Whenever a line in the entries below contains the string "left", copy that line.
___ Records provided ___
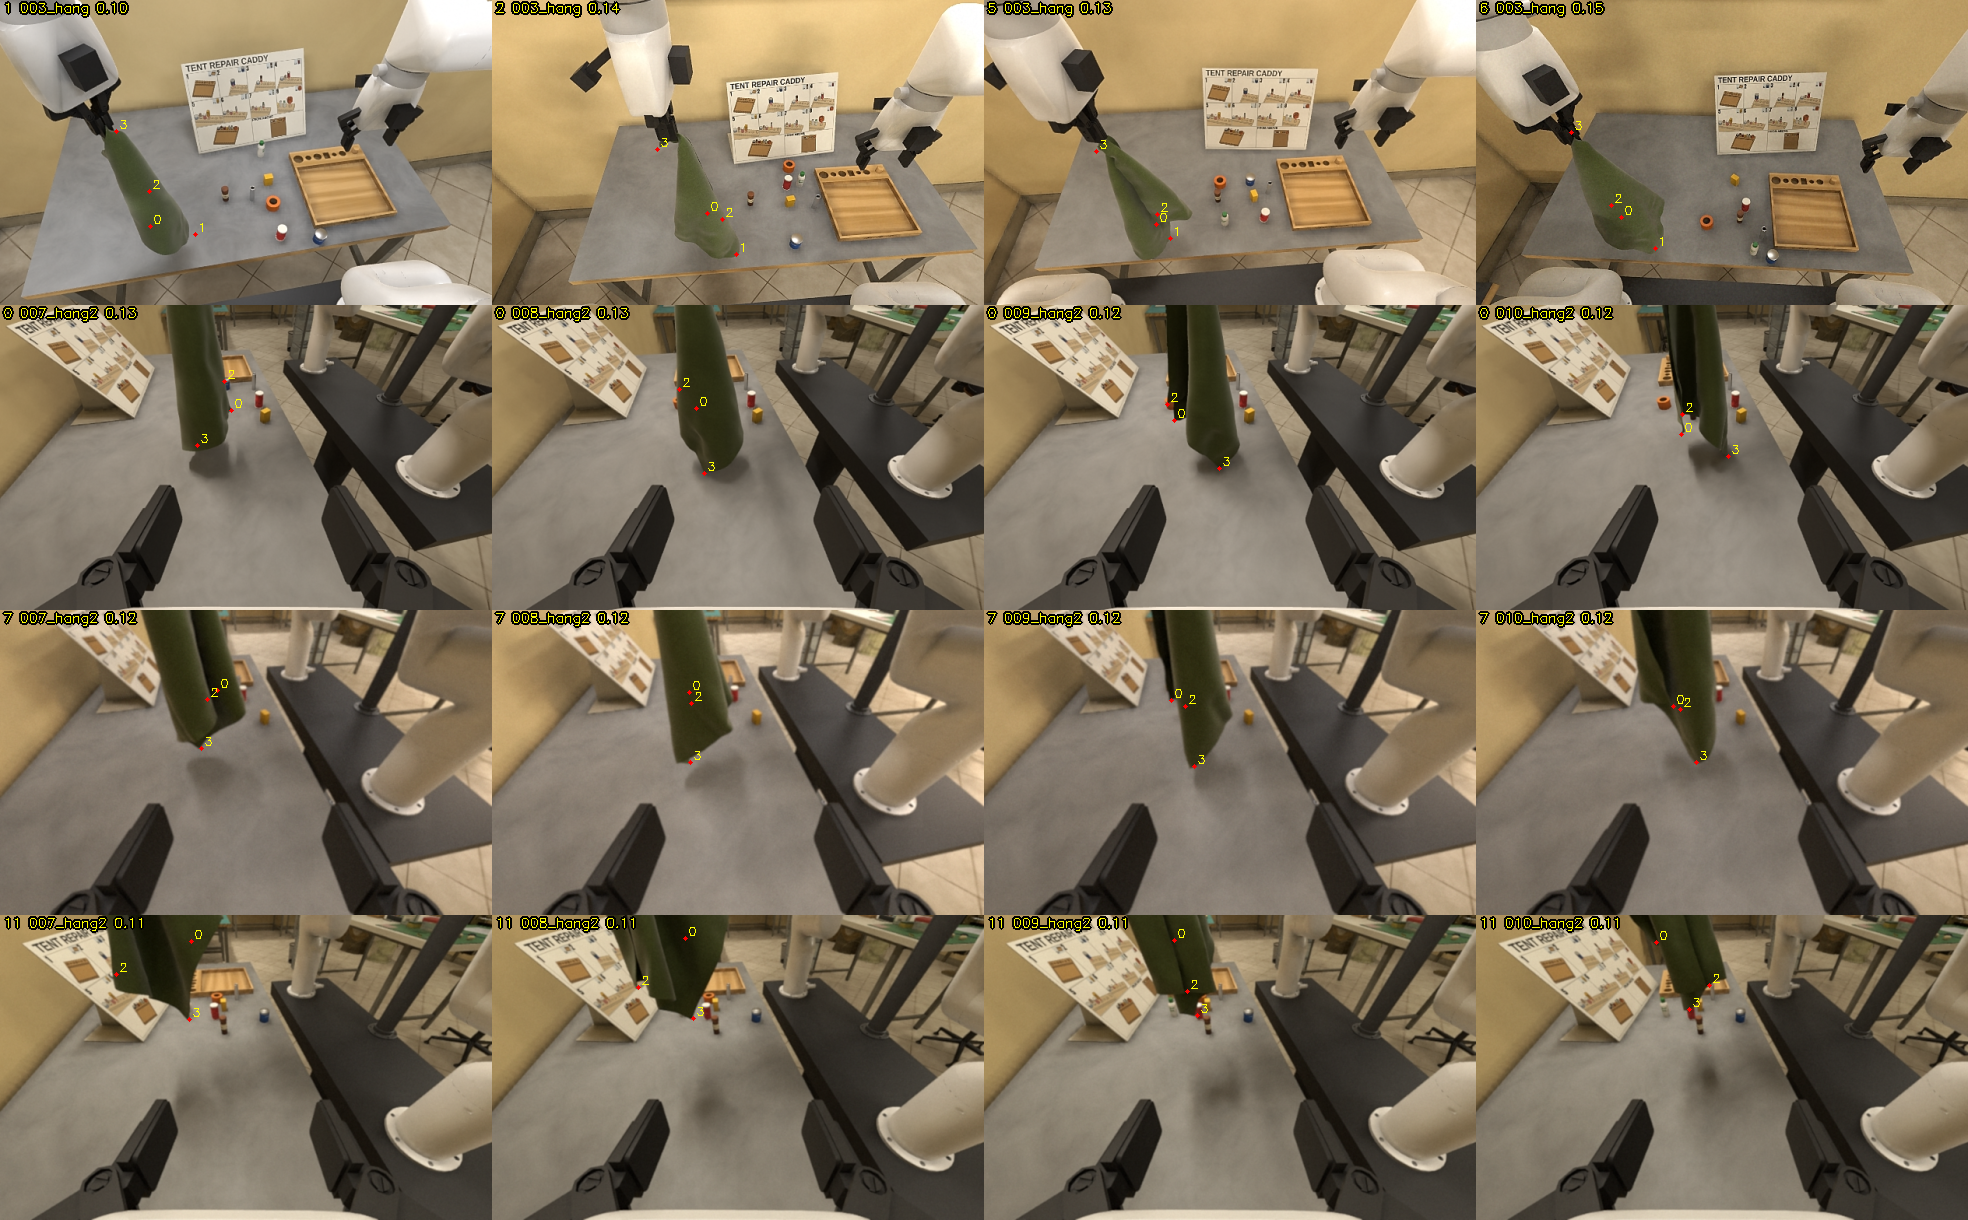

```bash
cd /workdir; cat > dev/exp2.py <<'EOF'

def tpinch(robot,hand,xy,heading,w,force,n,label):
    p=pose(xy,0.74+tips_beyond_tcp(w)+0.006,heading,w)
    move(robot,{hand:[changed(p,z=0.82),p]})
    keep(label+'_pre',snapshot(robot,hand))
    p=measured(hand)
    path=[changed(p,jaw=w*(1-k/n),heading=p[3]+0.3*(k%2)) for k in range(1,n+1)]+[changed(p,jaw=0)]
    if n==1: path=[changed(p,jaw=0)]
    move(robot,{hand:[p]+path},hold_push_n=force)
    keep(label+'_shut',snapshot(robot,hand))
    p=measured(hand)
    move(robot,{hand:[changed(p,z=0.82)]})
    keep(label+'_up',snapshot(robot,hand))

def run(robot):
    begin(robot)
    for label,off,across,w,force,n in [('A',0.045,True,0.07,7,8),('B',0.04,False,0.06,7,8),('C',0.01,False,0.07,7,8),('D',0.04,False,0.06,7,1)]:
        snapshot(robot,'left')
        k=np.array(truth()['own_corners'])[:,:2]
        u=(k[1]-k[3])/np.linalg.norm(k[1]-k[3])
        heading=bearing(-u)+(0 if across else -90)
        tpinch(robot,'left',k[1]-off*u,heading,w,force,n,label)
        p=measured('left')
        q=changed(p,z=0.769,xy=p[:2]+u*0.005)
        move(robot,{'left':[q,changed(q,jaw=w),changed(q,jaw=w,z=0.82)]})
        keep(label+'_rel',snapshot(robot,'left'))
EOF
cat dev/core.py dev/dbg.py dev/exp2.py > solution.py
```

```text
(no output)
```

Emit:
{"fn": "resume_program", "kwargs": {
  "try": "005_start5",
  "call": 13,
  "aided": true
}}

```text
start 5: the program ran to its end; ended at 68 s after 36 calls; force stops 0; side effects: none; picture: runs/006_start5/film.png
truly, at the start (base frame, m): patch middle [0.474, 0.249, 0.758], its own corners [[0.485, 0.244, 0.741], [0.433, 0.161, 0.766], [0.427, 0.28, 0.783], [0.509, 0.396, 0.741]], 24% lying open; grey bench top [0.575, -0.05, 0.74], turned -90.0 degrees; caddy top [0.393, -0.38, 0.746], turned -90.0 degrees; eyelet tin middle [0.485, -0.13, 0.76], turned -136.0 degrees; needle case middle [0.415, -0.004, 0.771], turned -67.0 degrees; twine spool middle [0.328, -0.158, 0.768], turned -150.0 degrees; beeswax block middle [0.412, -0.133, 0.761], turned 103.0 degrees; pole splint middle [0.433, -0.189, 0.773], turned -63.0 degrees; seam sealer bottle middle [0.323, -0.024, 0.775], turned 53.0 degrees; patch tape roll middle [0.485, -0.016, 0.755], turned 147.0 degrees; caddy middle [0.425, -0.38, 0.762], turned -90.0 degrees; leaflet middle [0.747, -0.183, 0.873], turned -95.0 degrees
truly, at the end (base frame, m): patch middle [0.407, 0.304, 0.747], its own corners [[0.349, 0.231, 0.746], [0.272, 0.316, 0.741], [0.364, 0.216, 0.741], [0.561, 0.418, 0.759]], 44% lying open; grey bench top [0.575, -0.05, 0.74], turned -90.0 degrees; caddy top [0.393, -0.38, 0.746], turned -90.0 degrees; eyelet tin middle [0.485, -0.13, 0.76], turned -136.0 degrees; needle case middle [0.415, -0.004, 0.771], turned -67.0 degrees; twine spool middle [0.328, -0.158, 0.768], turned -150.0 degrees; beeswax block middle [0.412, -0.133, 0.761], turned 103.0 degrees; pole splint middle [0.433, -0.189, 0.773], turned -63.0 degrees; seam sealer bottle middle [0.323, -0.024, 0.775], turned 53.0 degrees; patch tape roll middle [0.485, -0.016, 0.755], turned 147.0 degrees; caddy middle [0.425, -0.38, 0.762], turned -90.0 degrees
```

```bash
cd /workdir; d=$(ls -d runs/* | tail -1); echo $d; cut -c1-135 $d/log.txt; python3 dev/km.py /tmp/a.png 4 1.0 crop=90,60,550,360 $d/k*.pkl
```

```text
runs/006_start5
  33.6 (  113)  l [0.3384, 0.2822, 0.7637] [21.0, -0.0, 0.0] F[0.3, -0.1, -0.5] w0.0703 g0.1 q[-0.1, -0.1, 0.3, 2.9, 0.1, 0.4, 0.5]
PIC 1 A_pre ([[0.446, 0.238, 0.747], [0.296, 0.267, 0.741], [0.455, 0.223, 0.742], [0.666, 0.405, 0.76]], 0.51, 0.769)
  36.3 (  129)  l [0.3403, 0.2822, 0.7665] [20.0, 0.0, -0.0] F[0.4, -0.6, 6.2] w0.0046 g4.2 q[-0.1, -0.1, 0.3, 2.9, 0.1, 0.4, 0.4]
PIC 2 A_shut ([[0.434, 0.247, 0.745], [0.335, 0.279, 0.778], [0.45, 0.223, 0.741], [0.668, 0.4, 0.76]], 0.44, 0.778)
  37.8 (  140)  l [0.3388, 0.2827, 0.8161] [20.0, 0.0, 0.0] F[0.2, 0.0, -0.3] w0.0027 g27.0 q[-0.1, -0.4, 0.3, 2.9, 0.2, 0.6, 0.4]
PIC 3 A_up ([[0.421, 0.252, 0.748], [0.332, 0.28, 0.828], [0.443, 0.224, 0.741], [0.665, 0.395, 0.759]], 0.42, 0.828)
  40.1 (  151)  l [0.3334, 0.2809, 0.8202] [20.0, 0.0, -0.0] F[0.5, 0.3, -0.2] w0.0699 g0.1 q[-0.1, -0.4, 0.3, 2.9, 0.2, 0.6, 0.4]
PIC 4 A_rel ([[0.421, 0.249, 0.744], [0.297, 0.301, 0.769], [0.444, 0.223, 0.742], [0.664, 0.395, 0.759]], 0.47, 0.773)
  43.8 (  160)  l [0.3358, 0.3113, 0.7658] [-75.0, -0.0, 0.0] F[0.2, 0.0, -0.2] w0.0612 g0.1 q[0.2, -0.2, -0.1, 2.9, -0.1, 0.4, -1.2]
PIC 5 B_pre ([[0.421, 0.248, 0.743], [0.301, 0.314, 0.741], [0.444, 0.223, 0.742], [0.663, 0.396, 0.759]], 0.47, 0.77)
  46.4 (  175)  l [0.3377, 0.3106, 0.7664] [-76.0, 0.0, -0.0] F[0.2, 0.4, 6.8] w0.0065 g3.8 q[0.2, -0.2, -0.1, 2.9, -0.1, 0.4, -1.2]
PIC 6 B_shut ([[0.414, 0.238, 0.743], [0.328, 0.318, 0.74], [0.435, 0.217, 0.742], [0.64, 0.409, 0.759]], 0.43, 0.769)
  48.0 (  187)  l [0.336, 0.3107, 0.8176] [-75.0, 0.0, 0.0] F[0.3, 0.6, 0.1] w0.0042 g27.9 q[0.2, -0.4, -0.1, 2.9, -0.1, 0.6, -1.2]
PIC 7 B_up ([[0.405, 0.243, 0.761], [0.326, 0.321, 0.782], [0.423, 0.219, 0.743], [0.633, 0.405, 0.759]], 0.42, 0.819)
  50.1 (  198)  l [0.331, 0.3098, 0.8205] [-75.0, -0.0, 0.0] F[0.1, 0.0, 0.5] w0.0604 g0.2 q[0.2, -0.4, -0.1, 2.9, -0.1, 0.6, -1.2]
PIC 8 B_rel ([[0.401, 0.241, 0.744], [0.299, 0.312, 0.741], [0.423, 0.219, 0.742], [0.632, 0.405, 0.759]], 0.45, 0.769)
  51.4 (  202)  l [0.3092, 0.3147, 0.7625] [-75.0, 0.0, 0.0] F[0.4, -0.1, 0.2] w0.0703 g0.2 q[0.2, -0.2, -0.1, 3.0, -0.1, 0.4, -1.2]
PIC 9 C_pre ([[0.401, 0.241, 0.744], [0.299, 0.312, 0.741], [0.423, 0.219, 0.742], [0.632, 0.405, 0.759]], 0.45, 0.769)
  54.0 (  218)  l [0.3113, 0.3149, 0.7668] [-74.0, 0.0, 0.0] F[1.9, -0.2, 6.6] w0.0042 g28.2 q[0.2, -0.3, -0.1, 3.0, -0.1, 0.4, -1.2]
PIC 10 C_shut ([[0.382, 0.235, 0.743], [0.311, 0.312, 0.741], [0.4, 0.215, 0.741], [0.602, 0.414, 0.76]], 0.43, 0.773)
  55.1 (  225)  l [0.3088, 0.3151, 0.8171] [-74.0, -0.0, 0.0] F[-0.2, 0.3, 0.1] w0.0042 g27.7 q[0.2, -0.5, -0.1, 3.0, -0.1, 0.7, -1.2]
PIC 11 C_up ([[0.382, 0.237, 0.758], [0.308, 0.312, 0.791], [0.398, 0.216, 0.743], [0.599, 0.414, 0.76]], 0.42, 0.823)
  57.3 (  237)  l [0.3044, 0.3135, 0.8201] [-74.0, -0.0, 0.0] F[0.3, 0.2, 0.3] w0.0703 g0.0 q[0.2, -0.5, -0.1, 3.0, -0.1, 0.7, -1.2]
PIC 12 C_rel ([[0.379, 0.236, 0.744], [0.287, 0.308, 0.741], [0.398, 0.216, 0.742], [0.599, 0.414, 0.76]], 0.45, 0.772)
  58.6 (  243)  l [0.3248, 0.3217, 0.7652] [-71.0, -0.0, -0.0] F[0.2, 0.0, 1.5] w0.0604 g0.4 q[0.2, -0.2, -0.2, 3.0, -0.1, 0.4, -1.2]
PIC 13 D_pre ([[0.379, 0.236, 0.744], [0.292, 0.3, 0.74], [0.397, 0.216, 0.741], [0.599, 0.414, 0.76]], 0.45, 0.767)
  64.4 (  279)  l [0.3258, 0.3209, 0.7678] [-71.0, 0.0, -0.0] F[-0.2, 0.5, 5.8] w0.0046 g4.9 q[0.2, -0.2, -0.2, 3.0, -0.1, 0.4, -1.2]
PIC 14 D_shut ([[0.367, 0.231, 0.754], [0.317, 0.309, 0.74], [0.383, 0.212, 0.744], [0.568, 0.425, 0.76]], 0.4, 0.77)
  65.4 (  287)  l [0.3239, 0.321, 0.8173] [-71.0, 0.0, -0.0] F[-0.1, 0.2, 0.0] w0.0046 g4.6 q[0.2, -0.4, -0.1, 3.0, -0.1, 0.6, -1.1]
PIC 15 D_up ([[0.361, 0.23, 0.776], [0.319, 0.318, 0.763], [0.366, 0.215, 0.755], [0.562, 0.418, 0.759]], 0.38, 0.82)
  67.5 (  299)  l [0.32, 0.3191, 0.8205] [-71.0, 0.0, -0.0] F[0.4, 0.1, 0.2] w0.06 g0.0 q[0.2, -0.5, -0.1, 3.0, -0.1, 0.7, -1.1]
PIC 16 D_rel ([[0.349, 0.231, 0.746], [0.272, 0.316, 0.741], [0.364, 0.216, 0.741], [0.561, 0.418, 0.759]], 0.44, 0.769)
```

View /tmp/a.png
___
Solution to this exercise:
        snapshot(robot,'left')
        tpinch(robot,'left',k[1]-off*u,heading,w,force,n,label)
        p=measured('left')
        move(robot,{'left':[q,changed(q,jaw=w),changed(q,jaw=w,z=0.82)]})
        keep(label+'_rel',snapshot(robot,'left'))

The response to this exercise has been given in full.